Here is some information. You probably know most of it, but just in case, I'll lay it out for you and for some other person who might come next with the same kind of worries and read this.
1) Guilt or anxiety can make it hard to even understand, or react normally to, scientific and medical evidence in the logical way you might if you weren't distressed.
2) A certain number of weeks "pregnant" told to you by a doctor, ultrasound tech or nurse means that number of weeks since the first day of your last period, not the number of weeks since conception. If a doctor looks on an ultrasound and says you are 5 weeks "along" or 5 weeks "gestational age," or 5 weeks "pregnant," he is saying the baby is of a size consistent with conception being 3 weeks ago. The pregnancy time period is counted by the medical establishment as beginning on day 1 of your period, with the assumption that conception would happen two weeks later.
3) Having a period come means you are not pregnant.
4) If your period comes two days after sex, it means you are not pregnant, and also that you were not ovulating when you had the sex. (You ovulate two weeks before your period, not two days before your period.)
5) Sperm in your body can live 4-6 days, and then it dies. (There is even disagreement about whether it is strong enough by the 6th day to penetrate an egg.) Sperm does not lurk in your body for weeks and then suddenly impregnate you.
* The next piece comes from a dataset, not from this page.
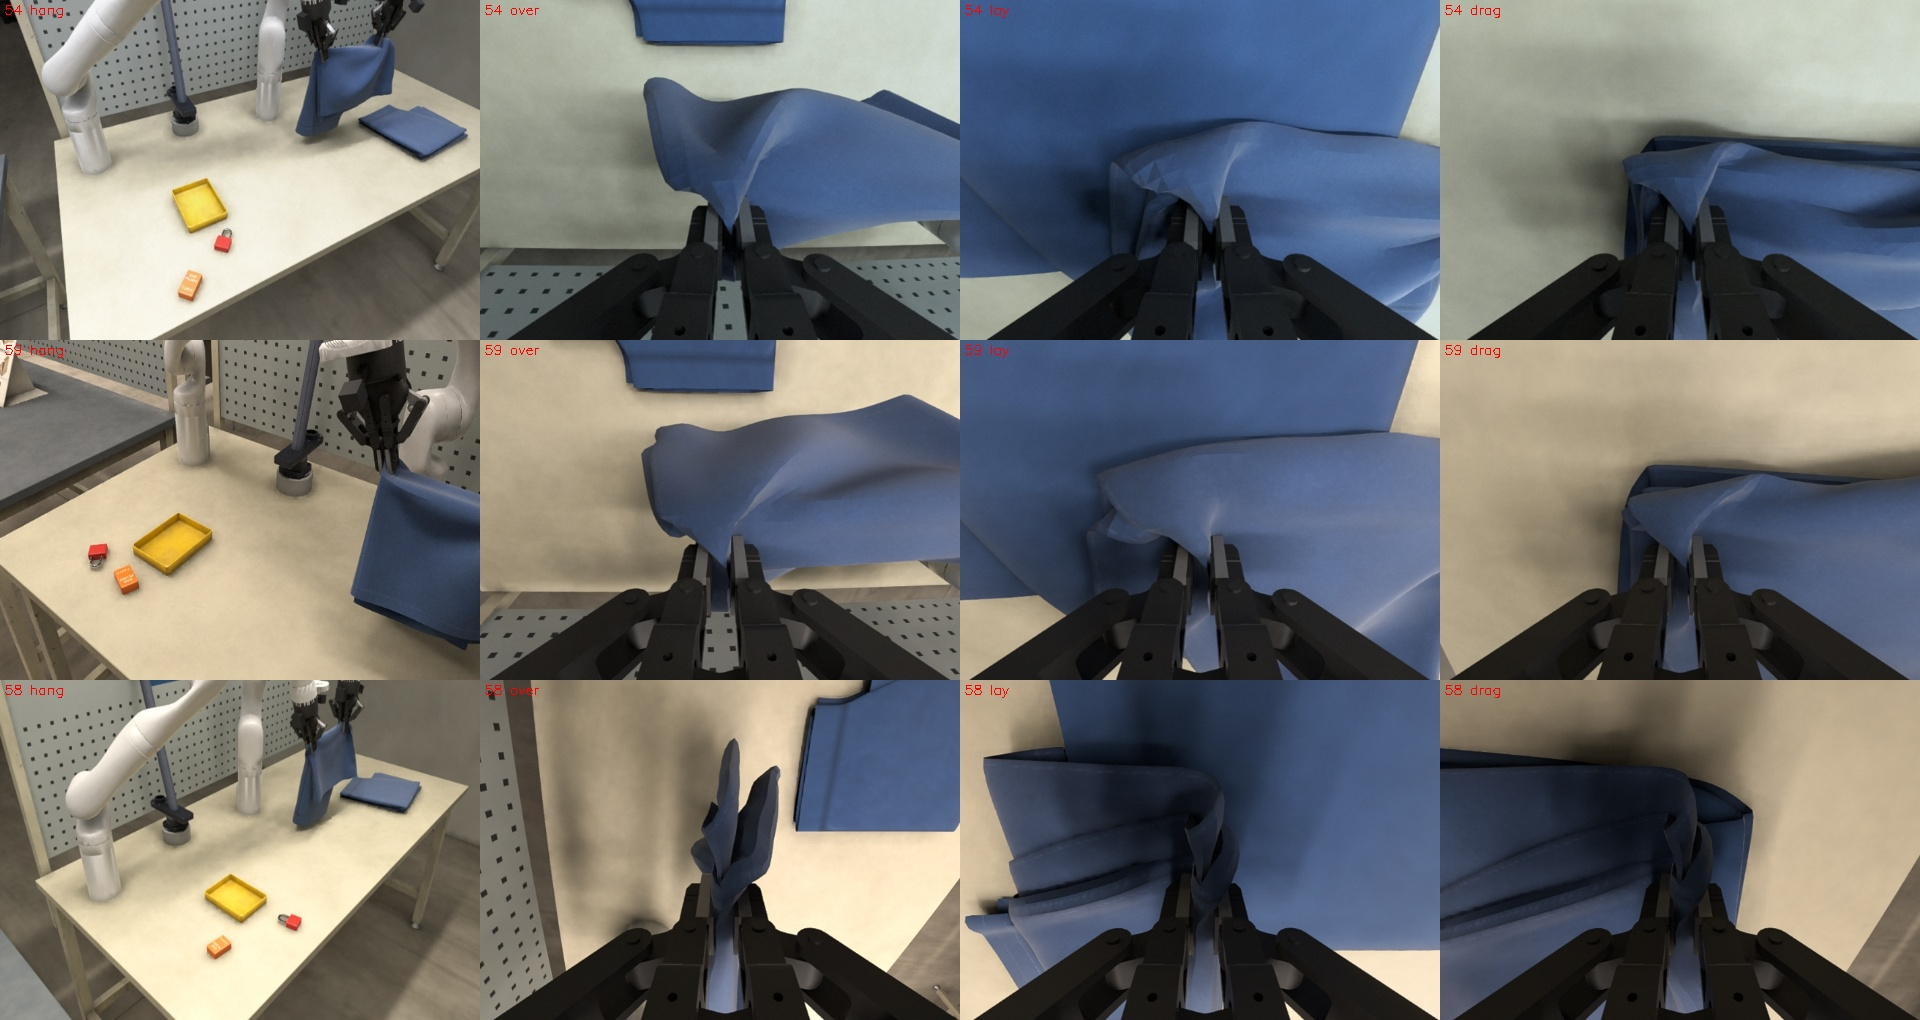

Unless the prior sexual event was less than a week ago, its sperm is gone.
6) Unless you know from tests that a man is infertile, assume he is fertile. Having slept with someone for a number of years and not gotten pregnant does not mean it is impossible to get pregnant. Every seminal ejaculation produces millions of sperm, and even people with a lower sperm count still have a number of sperm. It only takes one.
7) If you can't break away from obsessive worrying about paternity even in the face of all the medical facts showing who is the dad, see a therapist. Anxiety is its own problem, don't let it settle on paternity if your data don't give you a reason to question paternity. You can waste your whole pregnancy (and bore and frustrate your friends and trusted confidantes) by being uncertain when there is no reason for it. Look for the real reason for your anxiety and address it, and unjustified fears about paternity will fade away.
It sounds from your ultrasounds like you got pregnant around March 4, as you would expect from your ovulation date.
Did they give you a due date at that very first ultrasound on March 25?